L’obiettivo di questo evento, ha ricordato in apertura il presidente di IBM Europe, l’olandese Harry van Dorenmalen, è coinvolgere il mondo dell’università – che, ha detto il chairman «deve avere un maggior impatto sul mondo del business e della società» – e reclutare i cervelli più brillanti per costruire i fondamenti di questa informatica 2.0. Insieme a Rhodin nel pomeriggio inaugurale del seminario è salito sul palco per il keynote di apertura il professor Henry Markram, della Scuola Politecnica di Losanna, leader dell’ambizioso Human Brain Project: uno sforzo che unisce una ottantina di università e istituzioni europeo nella realizzazione di modelli avanzati del cervello umano. Uno dei numerosi sottoprogetti dell’Hbp è lo sviluppo di nuovi microchip “tridimensionali” che imitano i processi delle sinapsi cerebrali.

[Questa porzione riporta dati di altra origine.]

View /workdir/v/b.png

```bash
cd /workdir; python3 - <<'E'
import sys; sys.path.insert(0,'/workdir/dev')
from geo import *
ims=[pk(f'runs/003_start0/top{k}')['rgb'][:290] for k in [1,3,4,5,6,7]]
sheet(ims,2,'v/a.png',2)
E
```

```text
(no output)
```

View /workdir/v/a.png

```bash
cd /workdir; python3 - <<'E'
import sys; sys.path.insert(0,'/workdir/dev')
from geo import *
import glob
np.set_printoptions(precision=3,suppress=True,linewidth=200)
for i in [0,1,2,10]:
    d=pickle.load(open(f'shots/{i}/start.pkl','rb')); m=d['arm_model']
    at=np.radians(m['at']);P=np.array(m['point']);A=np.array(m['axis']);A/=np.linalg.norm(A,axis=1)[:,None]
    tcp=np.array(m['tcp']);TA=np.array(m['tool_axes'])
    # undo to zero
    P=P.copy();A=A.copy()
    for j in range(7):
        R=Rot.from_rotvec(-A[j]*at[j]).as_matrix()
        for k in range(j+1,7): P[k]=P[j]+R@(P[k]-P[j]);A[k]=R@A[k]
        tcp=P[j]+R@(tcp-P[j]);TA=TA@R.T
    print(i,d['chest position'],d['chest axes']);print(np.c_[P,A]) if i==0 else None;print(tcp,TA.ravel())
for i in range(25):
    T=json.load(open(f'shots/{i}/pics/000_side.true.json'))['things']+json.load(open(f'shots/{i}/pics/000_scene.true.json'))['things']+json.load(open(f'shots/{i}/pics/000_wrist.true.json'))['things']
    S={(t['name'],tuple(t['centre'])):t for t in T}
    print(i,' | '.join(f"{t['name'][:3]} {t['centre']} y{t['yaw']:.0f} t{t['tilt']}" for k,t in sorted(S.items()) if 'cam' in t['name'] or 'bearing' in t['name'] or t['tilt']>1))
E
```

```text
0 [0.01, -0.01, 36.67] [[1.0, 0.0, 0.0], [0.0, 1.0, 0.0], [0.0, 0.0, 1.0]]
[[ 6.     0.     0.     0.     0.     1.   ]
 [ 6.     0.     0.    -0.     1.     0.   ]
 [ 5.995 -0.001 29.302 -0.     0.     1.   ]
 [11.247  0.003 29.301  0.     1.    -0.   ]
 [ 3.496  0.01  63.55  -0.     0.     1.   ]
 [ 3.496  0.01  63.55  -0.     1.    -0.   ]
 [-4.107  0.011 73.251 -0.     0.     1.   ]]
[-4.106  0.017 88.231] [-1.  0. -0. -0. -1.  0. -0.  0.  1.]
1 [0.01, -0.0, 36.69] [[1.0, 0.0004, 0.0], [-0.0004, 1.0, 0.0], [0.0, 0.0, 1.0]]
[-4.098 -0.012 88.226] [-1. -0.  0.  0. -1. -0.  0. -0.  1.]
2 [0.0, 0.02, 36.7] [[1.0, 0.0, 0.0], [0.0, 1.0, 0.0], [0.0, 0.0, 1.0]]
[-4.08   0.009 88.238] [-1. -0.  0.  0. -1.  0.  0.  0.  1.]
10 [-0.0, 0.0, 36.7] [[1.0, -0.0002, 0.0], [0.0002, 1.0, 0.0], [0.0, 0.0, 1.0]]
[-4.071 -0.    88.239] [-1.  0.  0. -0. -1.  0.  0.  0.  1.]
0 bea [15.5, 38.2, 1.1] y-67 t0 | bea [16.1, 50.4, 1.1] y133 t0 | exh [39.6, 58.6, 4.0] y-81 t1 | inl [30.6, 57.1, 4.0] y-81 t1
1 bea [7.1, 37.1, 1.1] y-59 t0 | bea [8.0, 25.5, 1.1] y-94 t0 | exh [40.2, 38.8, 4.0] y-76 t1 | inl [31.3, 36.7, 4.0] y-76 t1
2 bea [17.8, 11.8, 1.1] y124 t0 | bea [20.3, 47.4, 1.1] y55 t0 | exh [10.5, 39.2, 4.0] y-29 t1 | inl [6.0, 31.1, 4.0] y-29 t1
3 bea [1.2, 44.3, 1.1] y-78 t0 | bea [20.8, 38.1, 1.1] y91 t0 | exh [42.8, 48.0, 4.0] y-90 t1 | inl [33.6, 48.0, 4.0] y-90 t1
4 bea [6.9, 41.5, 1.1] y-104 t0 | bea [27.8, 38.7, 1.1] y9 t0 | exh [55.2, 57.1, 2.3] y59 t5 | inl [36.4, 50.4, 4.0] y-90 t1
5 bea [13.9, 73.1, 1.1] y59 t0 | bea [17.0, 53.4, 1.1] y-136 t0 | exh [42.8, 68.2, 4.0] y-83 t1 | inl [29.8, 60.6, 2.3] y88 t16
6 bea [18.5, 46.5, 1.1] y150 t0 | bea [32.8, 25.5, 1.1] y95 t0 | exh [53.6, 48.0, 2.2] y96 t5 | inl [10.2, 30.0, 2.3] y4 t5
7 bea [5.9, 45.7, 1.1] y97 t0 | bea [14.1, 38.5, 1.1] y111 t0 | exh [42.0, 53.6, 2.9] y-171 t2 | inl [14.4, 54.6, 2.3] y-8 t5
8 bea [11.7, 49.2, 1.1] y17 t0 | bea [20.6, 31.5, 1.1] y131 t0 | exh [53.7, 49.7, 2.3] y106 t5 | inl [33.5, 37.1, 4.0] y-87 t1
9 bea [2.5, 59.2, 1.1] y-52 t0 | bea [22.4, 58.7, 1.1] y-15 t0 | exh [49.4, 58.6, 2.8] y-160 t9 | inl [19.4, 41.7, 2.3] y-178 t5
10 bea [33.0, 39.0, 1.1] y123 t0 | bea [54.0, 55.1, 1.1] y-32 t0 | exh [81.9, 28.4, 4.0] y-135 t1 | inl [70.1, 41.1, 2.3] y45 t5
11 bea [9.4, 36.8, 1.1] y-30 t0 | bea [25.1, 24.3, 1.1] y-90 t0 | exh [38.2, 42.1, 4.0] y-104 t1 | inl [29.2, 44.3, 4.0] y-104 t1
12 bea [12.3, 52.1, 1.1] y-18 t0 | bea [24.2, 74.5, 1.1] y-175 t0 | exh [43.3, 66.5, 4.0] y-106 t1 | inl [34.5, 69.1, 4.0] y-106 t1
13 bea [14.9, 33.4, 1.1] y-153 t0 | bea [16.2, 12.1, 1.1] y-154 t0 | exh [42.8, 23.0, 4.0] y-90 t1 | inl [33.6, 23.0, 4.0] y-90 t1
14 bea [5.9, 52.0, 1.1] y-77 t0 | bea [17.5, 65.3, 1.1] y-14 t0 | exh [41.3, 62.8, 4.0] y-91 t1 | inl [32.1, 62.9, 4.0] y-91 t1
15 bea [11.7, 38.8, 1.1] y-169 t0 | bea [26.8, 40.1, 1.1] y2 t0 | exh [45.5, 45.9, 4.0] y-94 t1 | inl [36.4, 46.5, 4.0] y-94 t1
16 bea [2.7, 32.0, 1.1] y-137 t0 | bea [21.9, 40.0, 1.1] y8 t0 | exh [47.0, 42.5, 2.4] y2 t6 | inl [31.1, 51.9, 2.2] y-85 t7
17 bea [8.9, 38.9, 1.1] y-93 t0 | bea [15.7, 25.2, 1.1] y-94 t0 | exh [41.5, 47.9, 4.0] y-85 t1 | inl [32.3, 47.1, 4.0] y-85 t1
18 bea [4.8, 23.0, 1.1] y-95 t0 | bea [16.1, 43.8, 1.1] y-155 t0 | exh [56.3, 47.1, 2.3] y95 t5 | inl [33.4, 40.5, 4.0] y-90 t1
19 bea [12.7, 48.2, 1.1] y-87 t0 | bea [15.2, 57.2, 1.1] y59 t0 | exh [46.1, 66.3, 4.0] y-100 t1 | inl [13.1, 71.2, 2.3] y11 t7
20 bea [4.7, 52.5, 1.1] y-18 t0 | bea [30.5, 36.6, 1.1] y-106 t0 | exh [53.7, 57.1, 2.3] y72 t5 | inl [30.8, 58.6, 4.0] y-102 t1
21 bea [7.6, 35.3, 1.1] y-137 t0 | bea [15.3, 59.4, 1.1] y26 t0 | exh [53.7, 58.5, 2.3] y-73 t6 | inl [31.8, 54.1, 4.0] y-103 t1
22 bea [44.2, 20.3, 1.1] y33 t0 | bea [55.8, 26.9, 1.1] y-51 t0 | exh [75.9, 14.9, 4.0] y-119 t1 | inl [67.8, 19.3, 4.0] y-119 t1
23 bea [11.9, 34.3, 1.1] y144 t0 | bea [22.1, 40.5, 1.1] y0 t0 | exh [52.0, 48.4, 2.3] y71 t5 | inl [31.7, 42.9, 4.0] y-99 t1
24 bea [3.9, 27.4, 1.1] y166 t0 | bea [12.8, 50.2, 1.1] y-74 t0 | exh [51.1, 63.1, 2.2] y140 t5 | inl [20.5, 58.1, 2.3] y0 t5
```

Data Manager ha potuto incontrare Mike Rhodin durante la “Q&A opportunity” che l’ufficio stampa IBM ha organizzato per un piccolo gruppo di giornalisti. Rhodin ha fornito diversi dettagli su un business model che prevede, per Watson, «la possibilità di stabilire accordi di sviluppo con le aziende partner, erogando al contempo i suoi servizi cognitivi in una modalità di pricing tipica del cloud, basata sull’utilizzo della risorsa». Per Rhodin, che giudica radicalmente diverso il fondamento di Watson rispetto ai sistemi esperti del passato («in quei sistemi regole e conoscenze erano profondamente legate e programmate, Watson è in grado di imparare da solo e fornire risposte inattese»), l’informatica cognitiva offrirà opportunità infinite per gli sviluppatori di app e servizi innovativi. «Anche per le piccole imprese, che potranno accedere a un patrimonio di competenze un tempo riservato solo alle grandissime organizzazioni». Una delle sfide immediate per Watson, ha spiegato Rhodin, oltre alla crescita dell’offerta rivolta ai settori della sanità e del finance e alla sua differenziazione verso altri comparti – per esempio il retail (dove il partner Fluid ha già costruito cn Watson un efficiente “personal shopper” virtuale) – sarà la costruzione di un “corpus” di conoscenza aperto alle altre lingue e a tutte le discipline.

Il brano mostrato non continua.